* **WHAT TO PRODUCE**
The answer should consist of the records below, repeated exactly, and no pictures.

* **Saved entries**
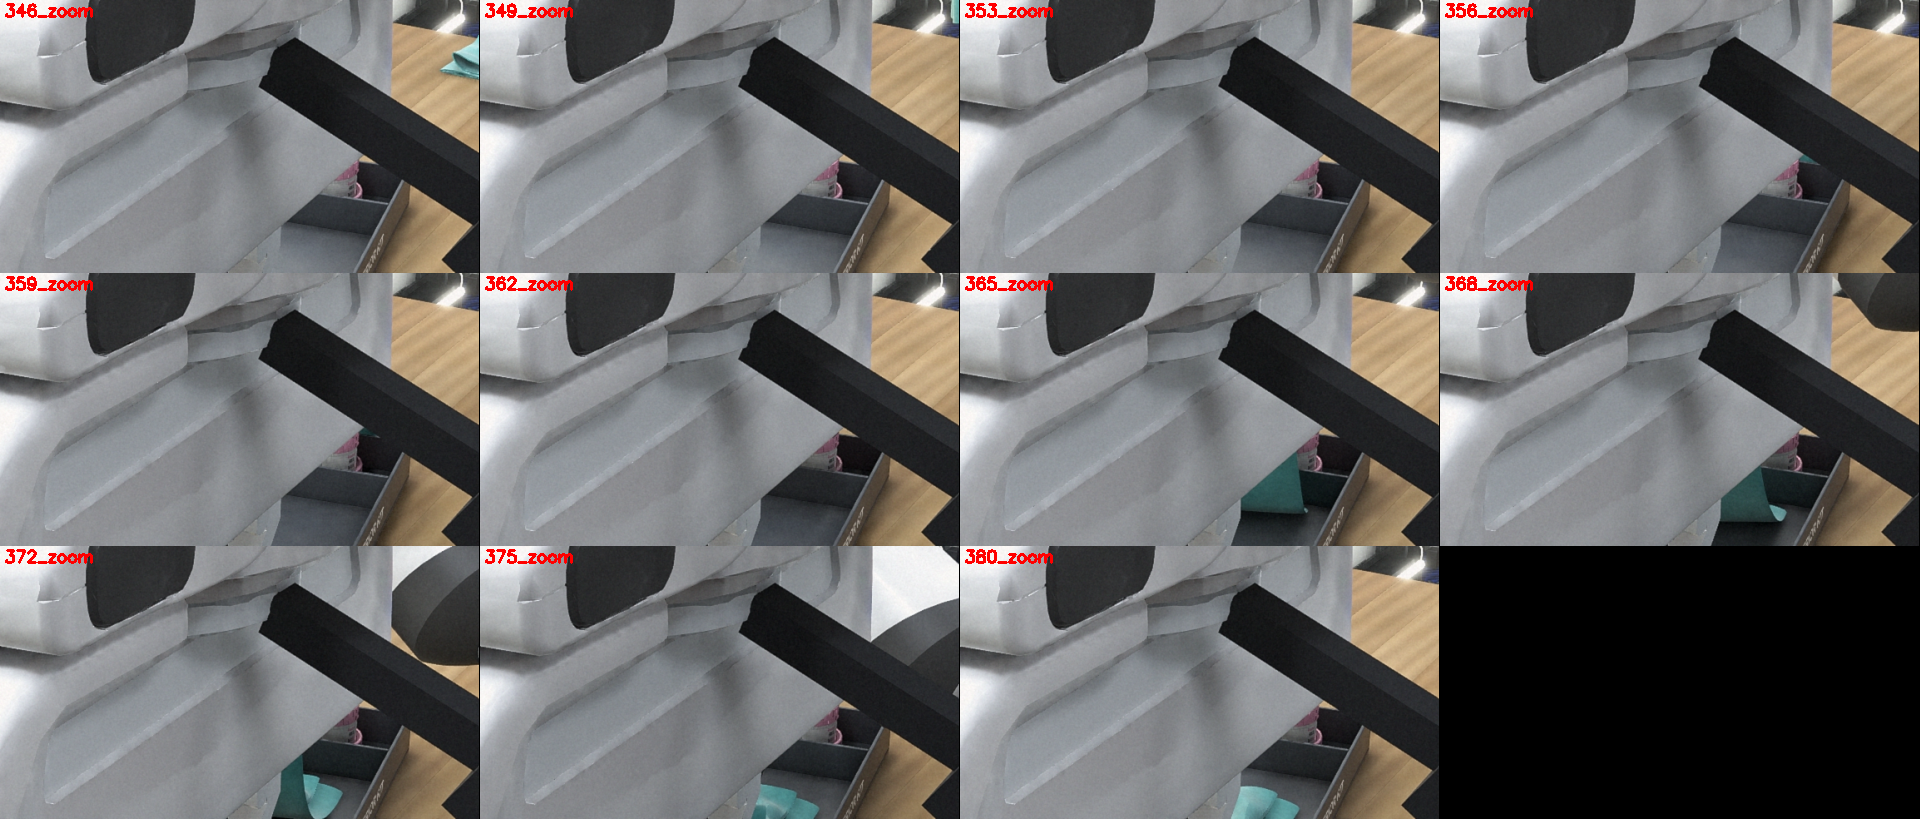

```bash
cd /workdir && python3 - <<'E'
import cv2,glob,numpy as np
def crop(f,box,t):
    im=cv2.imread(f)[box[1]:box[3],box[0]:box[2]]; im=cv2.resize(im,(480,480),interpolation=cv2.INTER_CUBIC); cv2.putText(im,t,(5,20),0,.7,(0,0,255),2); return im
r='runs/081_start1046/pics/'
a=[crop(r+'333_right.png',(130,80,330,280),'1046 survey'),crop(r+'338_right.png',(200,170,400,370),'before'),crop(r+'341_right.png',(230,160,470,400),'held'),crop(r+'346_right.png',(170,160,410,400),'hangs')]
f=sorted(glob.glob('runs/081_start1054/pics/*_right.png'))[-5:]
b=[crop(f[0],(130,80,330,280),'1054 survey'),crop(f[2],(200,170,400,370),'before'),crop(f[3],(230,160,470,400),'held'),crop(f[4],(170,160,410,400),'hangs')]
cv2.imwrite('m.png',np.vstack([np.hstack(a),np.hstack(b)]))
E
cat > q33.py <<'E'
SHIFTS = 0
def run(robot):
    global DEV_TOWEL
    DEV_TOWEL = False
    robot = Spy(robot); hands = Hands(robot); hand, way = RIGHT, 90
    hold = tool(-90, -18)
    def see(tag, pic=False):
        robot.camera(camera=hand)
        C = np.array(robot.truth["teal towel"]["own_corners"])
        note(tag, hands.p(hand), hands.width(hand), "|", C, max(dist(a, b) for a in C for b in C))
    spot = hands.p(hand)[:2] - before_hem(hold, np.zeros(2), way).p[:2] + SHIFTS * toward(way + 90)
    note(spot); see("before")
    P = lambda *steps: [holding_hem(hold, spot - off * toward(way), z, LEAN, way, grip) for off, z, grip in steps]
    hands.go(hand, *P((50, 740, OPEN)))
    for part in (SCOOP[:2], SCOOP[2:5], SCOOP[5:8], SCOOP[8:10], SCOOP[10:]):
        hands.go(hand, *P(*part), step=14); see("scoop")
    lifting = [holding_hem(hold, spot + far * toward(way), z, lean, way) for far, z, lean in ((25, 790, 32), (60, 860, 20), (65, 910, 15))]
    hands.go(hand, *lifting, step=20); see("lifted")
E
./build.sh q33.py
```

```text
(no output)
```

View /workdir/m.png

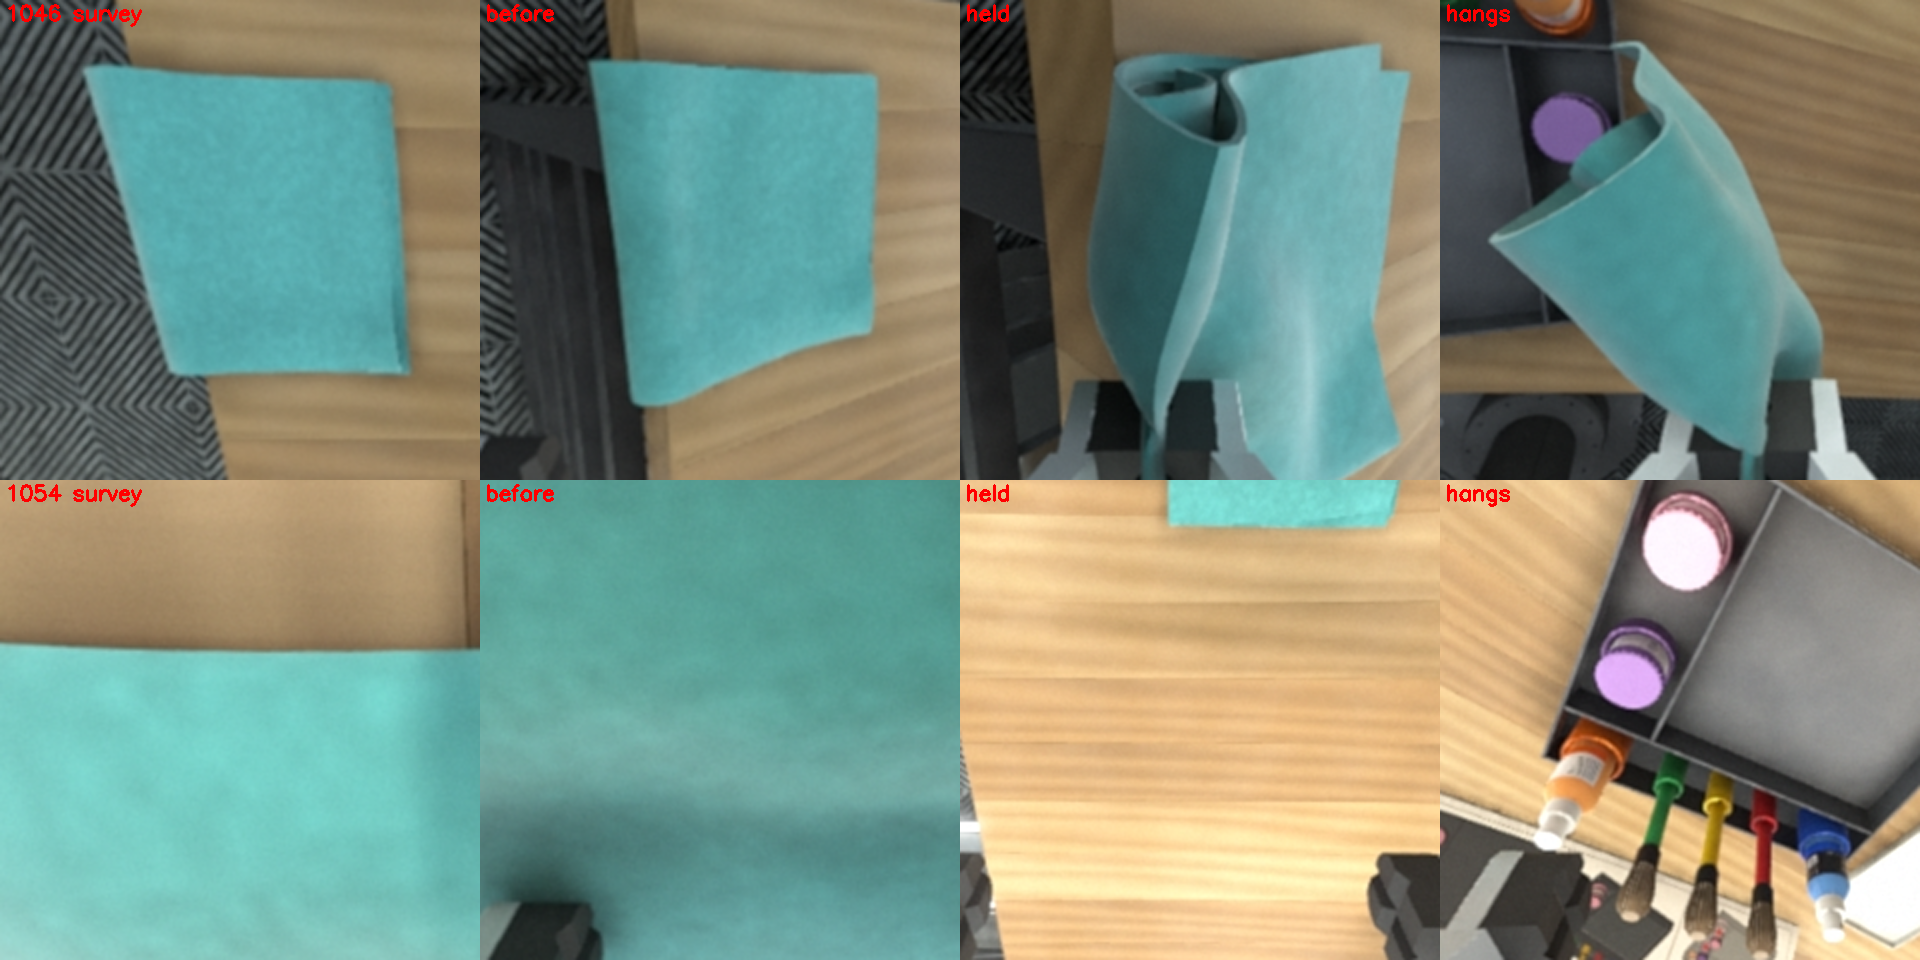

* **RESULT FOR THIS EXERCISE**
```bash
cd /workdir && python3 - <<'E'
import cv2,glob,numpy as np
def crop(f,box,t):
    im=cv2.imread(f)[box[1]:box[3],box[0]:box[2]]; im=cv2.resize(im,(480,480),interpolation=cv2.INTER_CUBIC); cv2.putText(im,t,(5,20),0,.7,(0,0,255),2); return im
r='runs/081_start1046/pics/'
a=[crop(r+'333_right.png',(130,80,330,280),'1046 survey'),crop(r+'338_right.png',(200,170,400,370),'before'),crop(r+'341_right.png',(230,160,470,400),'held'),crop(r+'346_right.png',(170,160,410,400),'hangs')]
f=sorted(glob.glob('runs/081_start1054/pics/*_right.png'))[-5:]
b=[crop(f[0],(130,80,330,280),'1054 survey'),crop(f[2],(200,170,400,370),'before'),crop(f[3],(230,160,470,400),'held'),crop(f[4],(170,160,410,400),'hangs')]
cv2.imwrite('m.png',np.vstack([np.hstack(a),np.hstack(b)]))
E
cat > q33.py <<'E'
SHIFTS = 0
def run(robot):
    global DEV_TOWEL
    DEV_TOWEL = False
    robot = Spy(robot); hands = Hands(robot); hand, way = RIGHT, 90
    hold = tool(-90, -18)
    def see(tag, pic=False):
        robot.camera(camera=hand)
        C = np.array(robot.truth["teal towel"]["own_corners"])
        note(tag, hands.p(hand), hands.width(hand), "|", C, max(dist(a, b) for a in C for b in C))
    spot = hands.p(hand)[:2] - before_hem(hold, np.zeros(2), way).p[:2] + SHIFTS * toward(way + 90)
    note(spot); see("before")
    P = lambda *steps: [holding_hem(hold, spot - off * toward(way), z, LEAN, way, grip) for off, z, grip in steps]
    hands.go(hand, *P((50, 740, OPEN)))
    for part in (SCOOP[:2], SCOOP[2:5], SCOOP[5:8], SCOOP[8:10], SCOOP[10:]):
        hands.go(hand, *P(*part), step=14); see("scoop")
    lifting = [holding_hem(hold, spot + far * toward(way), z, lean, way) for far, z, lean in ((25, 790, 32), (60, 860, 20), (65, 910, 15))]
    hands.go(hand, *lifting, step=20); see("lifted")
E
./build.sh q33.py
```

```text
(no output)
```

View /workdir/m.png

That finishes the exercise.